After some thought, it seems that if the 1st and 3rd barrier were placed tightly around diff = 0.f, things might have been a litter clearer for me at first.


I will try to use one barrier now. Obviously we cannot use only one barrier with other code unchanged. We can see that it is because all workers are working on a same variable diff here that makes them have to wait for each other. I think we can assign a diff variable to each worker, so that we can same some barrier.

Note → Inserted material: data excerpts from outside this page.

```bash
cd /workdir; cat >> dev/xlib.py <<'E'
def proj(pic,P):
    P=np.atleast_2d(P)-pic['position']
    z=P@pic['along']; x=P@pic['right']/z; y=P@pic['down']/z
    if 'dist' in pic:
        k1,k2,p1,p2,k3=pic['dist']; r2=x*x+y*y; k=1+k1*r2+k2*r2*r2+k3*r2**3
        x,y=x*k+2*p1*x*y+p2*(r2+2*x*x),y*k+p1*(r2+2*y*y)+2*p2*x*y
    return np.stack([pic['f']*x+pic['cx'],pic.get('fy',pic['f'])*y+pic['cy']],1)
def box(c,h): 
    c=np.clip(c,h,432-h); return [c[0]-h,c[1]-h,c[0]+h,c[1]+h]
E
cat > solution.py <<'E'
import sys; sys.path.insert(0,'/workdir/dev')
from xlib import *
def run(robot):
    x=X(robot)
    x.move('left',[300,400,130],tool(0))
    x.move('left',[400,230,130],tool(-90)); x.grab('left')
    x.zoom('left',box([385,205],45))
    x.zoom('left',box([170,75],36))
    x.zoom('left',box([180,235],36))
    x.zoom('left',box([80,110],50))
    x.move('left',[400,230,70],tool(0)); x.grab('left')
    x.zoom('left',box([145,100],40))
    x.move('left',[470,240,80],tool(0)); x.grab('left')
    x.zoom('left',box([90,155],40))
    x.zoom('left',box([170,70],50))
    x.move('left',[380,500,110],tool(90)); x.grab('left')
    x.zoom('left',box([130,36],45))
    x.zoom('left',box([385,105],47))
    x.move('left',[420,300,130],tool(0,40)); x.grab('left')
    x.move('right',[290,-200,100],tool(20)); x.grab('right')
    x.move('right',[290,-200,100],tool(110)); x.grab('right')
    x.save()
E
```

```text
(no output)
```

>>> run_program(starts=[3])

It is true that this approach will go super slow if we have many workers working in parallel. However, if we assume we have less than 16 workers now, the overhead is not that high.

The code is below:

float* diff; // With size of NUM_PROCESSORS;

float myDiff;
int threadId = getThreadId();
int myMin = 1 + (threadId * n / NUM_PROCESSORS);
int myMax = myMin + (n / NUM_PROCESSORS);

while(!done) {
    float mydiff = 0.f;
    diff[threadId] = 0.f;
    for (j = myMin to myMax) {
        for (i = red cells in this row) {
            float prev = A[i, j];
            A[i,j] = 0.2f * pointsAllAround();
            myDiff += abs(A[i,j] - prev);
    for (int i = 0; i < NUM_PROCESSORS; ++i){
        diff[i] += myDiff;
    barrier(myBarrier, NUM_PROCESSORS);
    if (diff[threadId]/(n*n) < TOLERANCE)
    {                           d


Can we remove three barriers and diff=0.f, then put one barrier exactly before lock and diff=0.f before that barrier?

Update: Never mind, there would be race if so.


I think if we have a different diff variable for each thread, we could remove the bottom barrier. However, I need to work out the logic to see if it holds true.


One way of thinking about why the barriers are needed is to compare two separate executions across the barriers and observe how the race conditions happen.